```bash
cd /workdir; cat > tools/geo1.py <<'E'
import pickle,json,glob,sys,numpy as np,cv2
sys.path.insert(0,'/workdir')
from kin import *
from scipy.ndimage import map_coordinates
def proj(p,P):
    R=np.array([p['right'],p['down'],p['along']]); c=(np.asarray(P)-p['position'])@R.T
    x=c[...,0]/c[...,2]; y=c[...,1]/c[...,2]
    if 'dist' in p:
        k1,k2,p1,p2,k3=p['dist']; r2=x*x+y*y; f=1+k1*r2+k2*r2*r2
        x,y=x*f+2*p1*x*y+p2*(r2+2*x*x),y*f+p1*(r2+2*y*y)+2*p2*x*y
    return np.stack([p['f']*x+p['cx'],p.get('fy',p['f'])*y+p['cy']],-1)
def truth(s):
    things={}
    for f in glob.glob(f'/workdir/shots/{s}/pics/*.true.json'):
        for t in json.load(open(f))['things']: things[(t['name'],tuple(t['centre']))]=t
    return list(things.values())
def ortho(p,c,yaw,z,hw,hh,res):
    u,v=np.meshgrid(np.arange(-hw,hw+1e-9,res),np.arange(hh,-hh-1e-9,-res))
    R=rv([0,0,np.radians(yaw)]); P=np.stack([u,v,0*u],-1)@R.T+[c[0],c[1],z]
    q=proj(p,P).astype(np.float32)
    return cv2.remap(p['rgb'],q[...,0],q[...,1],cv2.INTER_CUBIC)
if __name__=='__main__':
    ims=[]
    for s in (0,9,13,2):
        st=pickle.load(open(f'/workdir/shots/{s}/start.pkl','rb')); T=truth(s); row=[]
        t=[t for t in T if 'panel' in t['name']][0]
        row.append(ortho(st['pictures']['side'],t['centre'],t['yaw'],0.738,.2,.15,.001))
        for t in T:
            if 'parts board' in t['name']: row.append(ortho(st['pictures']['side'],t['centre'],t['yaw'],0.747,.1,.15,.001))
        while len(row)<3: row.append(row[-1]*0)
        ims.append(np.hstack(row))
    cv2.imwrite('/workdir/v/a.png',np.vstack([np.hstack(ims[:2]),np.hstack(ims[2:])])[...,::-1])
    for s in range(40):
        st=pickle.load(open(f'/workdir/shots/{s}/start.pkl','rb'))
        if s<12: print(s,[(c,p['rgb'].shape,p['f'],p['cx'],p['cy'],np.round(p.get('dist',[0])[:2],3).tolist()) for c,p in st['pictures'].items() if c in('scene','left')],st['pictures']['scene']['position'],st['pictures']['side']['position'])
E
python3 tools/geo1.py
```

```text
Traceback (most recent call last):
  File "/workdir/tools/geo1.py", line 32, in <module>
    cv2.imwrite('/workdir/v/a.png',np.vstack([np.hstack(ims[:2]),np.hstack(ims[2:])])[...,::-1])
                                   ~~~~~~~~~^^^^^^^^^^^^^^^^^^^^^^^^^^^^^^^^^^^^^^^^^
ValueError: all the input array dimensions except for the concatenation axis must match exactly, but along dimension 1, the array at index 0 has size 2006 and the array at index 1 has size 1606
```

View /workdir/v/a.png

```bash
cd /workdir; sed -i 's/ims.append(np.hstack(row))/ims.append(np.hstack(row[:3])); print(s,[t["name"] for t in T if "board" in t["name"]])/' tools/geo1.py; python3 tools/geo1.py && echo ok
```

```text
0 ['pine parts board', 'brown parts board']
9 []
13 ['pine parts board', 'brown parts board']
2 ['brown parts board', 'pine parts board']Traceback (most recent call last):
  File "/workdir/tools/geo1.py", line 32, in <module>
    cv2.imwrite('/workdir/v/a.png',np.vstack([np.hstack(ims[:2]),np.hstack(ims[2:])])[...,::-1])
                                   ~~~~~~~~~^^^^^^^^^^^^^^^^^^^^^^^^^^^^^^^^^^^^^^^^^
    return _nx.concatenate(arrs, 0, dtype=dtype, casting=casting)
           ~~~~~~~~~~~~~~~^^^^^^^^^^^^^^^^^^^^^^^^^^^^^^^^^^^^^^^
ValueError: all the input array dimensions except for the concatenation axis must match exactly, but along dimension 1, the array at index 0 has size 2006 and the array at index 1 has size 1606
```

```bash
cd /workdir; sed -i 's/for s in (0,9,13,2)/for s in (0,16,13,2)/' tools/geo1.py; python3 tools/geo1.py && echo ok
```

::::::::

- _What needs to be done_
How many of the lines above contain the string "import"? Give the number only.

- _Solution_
3